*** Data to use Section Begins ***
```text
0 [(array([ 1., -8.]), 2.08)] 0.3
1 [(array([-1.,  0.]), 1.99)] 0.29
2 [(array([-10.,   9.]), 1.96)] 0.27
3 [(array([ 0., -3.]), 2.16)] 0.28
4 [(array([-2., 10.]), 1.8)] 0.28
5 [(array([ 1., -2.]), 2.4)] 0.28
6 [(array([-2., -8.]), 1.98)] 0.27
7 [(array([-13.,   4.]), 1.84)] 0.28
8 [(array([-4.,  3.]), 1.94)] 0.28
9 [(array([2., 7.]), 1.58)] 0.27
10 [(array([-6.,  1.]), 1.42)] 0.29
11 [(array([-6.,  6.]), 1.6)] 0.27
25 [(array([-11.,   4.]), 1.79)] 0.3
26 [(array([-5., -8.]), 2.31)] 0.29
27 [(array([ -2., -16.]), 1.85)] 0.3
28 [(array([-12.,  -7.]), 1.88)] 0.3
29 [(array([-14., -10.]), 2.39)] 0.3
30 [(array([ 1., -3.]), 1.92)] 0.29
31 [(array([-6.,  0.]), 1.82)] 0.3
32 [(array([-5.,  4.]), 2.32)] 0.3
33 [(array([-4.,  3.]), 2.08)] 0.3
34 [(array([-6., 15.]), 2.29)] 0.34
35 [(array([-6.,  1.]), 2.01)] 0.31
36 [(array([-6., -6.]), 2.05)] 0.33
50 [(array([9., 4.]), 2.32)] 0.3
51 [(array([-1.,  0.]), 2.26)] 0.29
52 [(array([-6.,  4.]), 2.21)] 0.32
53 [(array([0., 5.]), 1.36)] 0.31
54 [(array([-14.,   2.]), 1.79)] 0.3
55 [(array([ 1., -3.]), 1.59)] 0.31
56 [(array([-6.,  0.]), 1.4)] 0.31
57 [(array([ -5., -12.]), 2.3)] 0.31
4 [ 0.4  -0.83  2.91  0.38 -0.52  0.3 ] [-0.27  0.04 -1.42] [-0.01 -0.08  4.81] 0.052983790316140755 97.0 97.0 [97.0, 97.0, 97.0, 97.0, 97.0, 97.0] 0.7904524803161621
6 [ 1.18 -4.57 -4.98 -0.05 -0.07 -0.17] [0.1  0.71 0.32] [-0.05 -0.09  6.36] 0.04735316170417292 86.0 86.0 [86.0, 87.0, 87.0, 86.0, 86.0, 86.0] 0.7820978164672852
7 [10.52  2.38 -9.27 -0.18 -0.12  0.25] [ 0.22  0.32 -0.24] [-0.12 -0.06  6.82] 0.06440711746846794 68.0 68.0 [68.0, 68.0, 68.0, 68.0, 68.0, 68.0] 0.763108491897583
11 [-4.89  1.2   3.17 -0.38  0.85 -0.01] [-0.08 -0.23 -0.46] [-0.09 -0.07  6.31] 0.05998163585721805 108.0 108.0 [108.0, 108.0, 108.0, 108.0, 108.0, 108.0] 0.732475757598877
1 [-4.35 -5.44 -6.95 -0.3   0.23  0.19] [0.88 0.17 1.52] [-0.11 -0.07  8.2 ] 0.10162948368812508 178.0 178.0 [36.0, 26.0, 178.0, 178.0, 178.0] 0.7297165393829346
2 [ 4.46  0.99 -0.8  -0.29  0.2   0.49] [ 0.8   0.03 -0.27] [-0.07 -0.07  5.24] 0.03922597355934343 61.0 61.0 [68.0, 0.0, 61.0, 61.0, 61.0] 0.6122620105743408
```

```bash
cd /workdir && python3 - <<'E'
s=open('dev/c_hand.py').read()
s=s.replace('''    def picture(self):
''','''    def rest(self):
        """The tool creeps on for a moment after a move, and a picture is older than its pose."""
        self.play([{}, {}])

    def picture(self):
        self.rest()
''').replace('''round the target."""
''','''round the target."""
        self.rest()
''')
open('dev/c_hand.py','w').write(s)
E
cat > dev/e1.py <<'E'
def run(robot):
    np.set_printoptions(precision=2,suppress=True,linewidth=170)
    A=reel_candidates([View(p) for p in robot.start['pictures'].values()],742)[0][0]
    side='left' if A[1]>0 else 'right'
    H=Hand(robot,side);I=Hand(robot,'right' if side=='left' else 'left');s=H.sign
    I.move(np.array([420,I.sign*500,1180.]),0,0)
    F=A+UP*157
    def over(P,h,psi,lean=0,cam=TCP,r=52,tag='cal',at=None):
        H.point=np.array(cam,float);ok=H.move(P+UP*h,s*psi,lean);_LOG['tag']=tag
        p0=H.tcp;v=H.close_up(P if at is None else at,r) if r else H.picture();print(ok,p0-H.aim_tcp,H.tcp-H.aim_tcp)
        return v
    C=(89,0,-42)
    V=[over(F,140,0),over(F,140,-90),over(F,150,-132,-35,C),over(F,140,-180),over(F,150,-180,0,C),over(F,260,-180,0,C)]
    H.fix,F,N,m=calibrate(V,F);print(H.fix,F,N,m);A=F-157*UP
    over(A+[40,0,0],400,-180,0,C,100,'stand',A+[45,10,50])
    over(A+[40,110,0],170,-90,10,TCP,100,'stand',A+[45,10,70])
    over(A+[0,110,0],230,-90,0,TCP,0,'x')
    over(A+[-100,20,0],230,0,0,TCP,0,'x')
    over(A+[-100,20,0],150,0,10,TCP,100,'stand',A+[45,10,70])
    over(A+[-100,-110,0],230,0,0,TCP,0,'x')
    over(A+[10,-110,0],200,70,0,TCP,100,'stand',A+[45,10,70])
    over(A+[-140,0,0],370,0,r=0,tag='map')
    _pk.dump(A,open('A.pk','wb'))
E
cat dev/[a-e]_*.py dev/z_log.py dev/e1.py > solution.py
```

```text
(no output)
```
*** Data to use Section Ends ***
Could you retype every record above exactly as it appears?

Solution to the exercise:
```text
0 [(array([ 1., -8.]), 2.08)] 0.3
1 [(array([-1.,  0.]), 1.99)] 0.29
2 [(array([-10.,   9.]), 1.96)] 0.27
3 [(array([ 0., -3.]), 2.16)] 0.28
4 [(array([-2., 10.]), 1.8)] 0.28
5 [(array([ 1., -2.]), 2.4)] 0.28
6 [(array([-2., -8.]), 1.98)] 0.27
7 [(array([-13.,   4.]), 1.84)] 0.28
8 [(array([-4.,  3.]), 1.94)] 0.28
9 [(array([2., 7.]), 1.58)] 0.27
10 [(array([-6.,  1.]), 1.42)] 0.29
11 [(array([-6.,  6.]), 1.6)] 0.27
25 [(array([-11.,   4.]), 1.79)] 0.3
26 [(array([-5., -8.]), 2.31)] 0.29
27 [(array([ -2., -16.]), 1.85)] 0.3
28 [(array([-12.,  -7.]), 1.88)] 0.3
29 [(array([-14., -10.]), 2.39)] 0.3
30 [(array([ 1., -3.]), 1.92)] 0.29
31 [(array([-6.,  0.]), 1.82)] 0.3
32 [(array([-5.,  4.]), 2.32)] 0.3
33 [(array([-4.,  3.]), 2.08)] 0.3
34 [(array([-6., 15.]), 2.29)] 0.34
35 [(array([-6.,  1.]), 2.01)] 0.31
36 [(array([-6., -6.]), 2.05)] 0.33
50 [(array([9., 4.]), 2.32)] 0.3
51 [(array([-1.,  0.]), 2.26)] 0.29
52 [(array([-6.,  4.]), 2.21)] 0.32
53 [(array([0., 5.]), 1.36)] 0.31
54 [(array([-14.,   2.]), 1.79)] 0.3
55 [(array([ 1., -3.]), 1.59)] 0.31
56 [(array([-6.,  0.]), 1.4)] 0.31
57 [(array([ -5., -12.]), 2.3)] 0.31
4 [ 0.4  -0.83  2.91  0.38 -0.52  0.3 ] [-0.27  0.04 -1.42] [-0.01 -0.08  4.81] 0.052983790316140755 97.0 97.0 [97.0, 97.0, 97.0, 97.0, 97.0, 97.0] 0.7904524803161621
6 [ 1.18 -4.57 -4.98 -0.05 -0.07 -0.17] [0.1  0.71 0.32] [-0.05 -0.09  6.36] 0.04735316170417292 86.0 86.0 [86.0, 87.0, 87.0, 86.0, 86.0, 86.0] 0.7820978164672852
7 [10.52  2.38 -9.27 -0.18 -0.12  0.25] [ 0.22  0.32 -0.24] [-0.12 -0.06  6.82] 0.06440711746846794 68.0 68.0 [68.0, 68.0, 68.0, 68.0, 68.0, 68.0] 0.763108491897583
11 [-4.89  1.2   3.17 -0.38  0.85 -0.01] [-0.08 -0.23 -0.46] [-0.09 -0.07  6.31] 0.05998163585721805 108.0 108.0 [108.0, 108.0, 108.0, 108.0, 108.0, 108.0] 0.732475757598877
1 [-4.35 -5.44 -6.95 -0.3   0.23  0.19] [0.88 0.17 1.52] [-0.11 -0.07  8.2 ] 0.10162948368812508 178.0 178.0 [36.0, 26.0, 178.0, 178.0, 178.0] 0.7297165393829346
2 [ 4.46  0.99 -0.8  -0.29  0.2   0.49] [ 0.8   0.03 -0.27] [-0.07 -0.07  5.24] 0.03922597355934343 61.0 61.0 [68.0, 0.0, 61.0, 61.0, 61.0] 0.6122620105743408
```

```bash
cd /workdir && python3 - <<'E'
s=open('dev/c_hand.py').read()
s=s.replace('''    def picture(self):
''','''    def rest(self):
        """The tool creeps on for a moment after a move, and a picture is older than its pose."""
        self.play([{}, {}])

    def picture(self):
        self.rest()
''').replace('''round the target."""
''','''round the target."""
        self.rest()
''')
open('dev/c_hand.py','w').write(s)
E
cat > dev/e1.py <<'E'
def run(robot):
    np.set_printoptions(precision=2,suppress=True,linewidth=170)
    A=reel_candidates([View(p) for p in robot.start['pictures'].values()],742)[0][0]
    side='left' if A[1]>0 else 'right'
    H=Hand(robot,side);I=Hand(robot,'right' if side=='left' else 'left');s=H.sign
    I.move(np.array([420,I.sign*500,1180.]),0,0)
    F=A+UP*157
    def over(P,h,psi,lean=0,cam=TCP,r=52,tag='cal',at=None):
        H.point=np.array(cam,float);ok=H.move(P+UP*h,s*psi,lean);_LOG['tag']=tag
        p0=H.tcp;v=H.close_up(P if at is None else at,r) if r else H.picture();print(ok,p0-H.aim_tcp,H.tcp-H.aim_tcp)
        return v
    C=(89,0,-42)
    V=[over(F,140,0),over(F,140,-90),over(F,150,-132,-35,C),over(F,140,-180),over(F,150,-180,0,C),over(F,260,-180,0,C)]
    H.fix,F,N,m=calibrate(V,F);print(H.fix,F,N,m);A=F-157*UP
    over(A+[40,0,0],400,-180,0,C,100,'stand',A+[45,10,50])
    over(A+[40,110,0],170,-90,10,TCP,100,'stand',A+[45,10,70])
    over(A+[0,110,0],230,-90,0,TCP,0,'x')
    over(A+[-100,20,0],230,0,0,TCP,0,'x')
    over(A+[-100,20,0],150,0,10,TCP,100,'stand',A+[45,10,70])
    over(A+[-100,-110,0],230,0,0,TCP,0,'x')
    over(A+[10,-110,0],200,70,0,TCP,100,'stand',A+[45,10,70])
    over(A+[-140,0,0],370,0,r=0,tag='map')
    _pk.dump(A,open('A.pk','wb'))
E
cat dev/[a-e]_*.py dev/z_log.py dev/e1.py > solution.py
```

```text
(no output)
```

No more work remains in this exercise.